シュリーマド・バーガヴァタム 1.11.27

sitātapatra-vyajanair upaskṛtaḥ
prasūna-varṣair abhivarṣitaḥ pathi
piśaṅga-vāsā vana-mālayā babhau
ghano yathārkoḍupa-cāpa-vaidyutaiḥ

訳語

翻訳

主がドヴァーラカーの道路を歩いている間、主の頭は白い日傘で陽光から守られていた。

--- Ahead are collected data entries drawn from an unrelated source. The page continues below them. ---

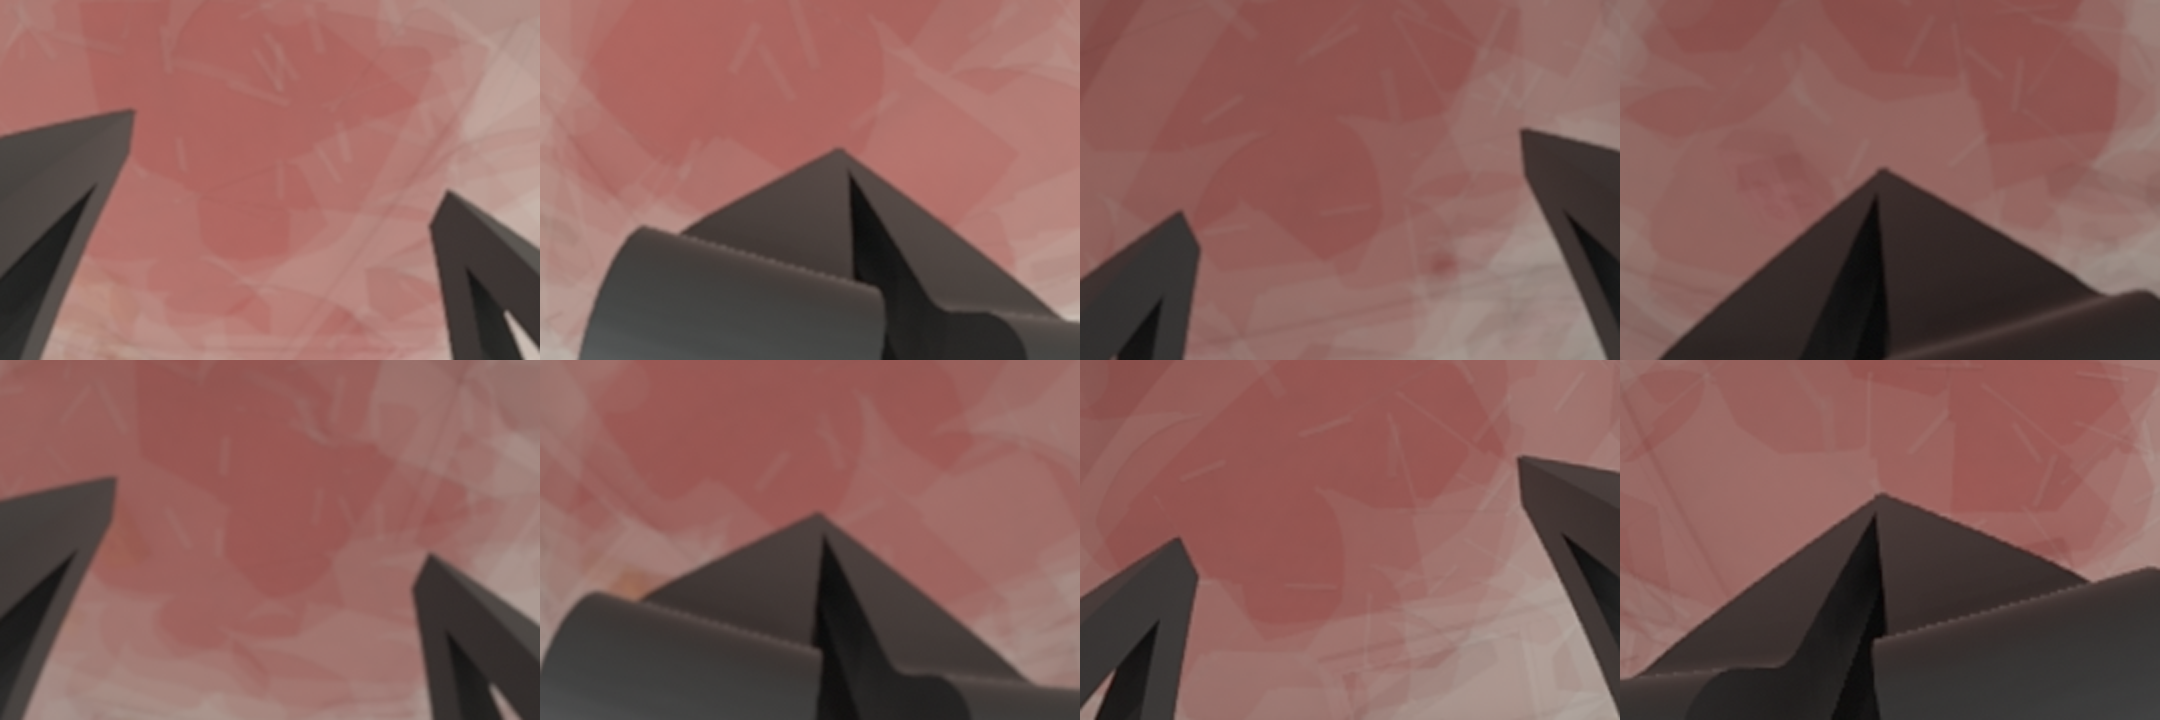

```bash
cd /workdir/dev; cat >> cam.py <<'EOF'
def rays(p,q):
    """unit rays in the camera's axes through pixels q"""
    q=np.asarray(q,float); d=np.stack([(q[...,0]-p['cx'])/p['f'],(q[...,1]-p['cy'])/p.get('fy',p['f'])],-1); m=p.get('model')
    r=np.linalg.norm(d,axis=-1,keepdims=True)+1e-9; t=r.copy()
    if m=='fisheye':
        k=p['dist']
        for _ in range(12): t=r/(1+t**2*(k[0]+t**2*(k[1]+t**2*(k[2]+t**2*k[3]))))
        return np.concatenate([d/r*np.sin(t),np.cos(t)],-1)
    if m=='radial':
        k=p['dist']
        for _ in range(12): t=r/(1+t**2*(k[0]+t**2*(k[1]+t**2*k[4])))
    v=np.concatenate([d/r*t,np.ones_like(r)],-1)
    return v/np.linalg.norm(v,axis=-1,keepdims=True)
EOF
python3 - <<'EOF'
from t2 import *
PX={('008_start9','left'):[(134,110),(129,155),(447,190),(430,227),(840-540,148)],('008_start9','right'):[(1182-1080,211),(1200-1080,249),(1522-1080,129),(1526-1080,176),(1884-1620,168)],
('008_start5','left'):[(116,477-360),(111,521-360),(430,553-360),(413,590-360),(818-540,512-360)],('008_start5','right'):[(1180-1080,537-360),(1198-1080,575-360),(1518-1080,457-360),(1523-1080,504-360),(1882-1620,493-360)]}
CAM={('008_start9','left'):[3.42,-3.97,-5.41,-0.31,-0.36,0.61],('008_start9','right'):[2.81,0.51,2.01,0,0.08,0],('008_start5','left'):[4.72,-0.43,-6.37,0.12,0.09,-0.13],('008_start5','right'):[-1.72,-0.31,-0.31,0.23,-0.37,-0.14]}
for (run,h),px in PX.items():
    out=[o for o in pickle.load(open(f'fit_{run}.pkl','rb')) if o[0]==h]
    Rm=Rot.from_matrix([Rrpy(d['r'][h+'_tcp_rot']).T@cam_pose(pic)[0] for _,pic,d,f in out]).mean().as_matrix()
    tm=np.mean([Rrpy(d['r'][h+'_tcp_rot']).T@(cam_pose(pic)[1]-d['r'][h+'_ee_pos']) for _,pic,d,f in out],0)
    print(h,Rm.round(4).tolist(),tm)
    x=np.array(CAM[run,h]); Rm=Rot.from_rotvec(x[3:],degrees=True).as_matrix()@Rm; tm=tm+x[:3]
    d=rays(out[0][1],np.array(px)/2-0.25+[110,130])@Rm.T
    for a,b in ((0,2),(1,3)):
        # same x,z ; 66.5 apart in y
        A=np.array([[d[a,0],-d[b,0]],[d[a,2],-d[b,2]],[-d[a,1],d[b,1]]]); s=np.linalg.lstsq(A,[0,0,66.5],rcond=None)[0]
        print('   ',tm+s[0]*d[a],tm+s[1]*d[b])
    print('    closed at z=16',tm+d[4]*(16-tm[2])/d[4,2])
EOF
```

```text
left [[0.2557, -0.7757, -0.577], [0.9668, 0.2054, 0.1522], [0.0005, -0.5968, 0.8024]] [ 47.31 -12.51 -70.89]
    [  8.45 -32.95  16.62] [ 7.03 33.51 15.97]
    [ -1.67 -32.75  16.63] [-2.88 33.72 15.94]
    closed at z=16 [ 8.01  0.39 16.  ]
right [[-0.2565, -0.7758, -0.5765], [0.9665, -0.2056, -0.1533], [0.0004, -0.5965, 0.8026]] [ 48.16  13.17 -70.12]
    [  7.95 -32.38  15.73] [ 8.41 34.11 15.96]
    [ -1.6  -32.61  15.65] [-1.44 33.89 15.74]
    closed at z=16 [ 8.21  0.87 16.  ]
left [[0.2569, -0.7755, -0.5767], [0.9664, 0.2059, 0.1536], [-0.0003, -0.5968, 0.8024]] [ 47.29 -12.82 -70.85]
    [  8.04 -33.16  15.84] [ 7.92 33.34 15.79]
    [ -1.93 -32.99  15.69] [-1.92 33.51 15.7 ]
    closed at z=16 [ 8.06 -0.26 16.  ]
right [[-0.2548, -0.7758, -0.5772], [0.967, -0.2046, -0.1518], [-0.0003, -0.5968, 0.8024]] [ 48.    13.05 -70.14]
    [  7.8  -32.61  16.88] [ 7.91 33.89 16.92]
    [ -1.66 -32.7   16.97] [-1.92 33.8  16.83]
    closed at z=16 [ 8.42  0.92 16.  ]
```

白い羽の扇が半円形に動き、花吹雪が道に舞い落ちる。黄色の衣服と花輪に飾られた主の様子は、あたかも黒い雲が太陽、月、稲妻、虹に同時に囲まれているかのように見える。

解説

太陽、月、虹、稲妻が空に同時に現れることはありません。太陽が照っていれば月の光はほとんど感じられませんし、雲と虹があれば稲妻は現れません。主の体の色は、みずみずしいモンスーンの雲に例えられます。主はこの節で雲に、そして主の頭上にかざされた白い日傘は太陽に例えられています。動物の毛を束ねた扇の動きが月に、花びらのシャワーは星々に例えられています。さらに、主の黄色い衣服が虹に例えられています。このような大気での現象や動きは同時には存在しないことから、ただ比較するだけで理解できるものではありません。このような現象は、主の想像を絶する力を考慮してこそ納得できるものです。主はあらゆる力を備えており、主がいれば、主の想像を絶する力によってどのような不可能なことでも可能になります。しかし、主がドヴァーラカーの道を歩いていた時に醸し出された情景は例えようもなく美しく、その様子は自然現象以外に比較できるものはないほどです。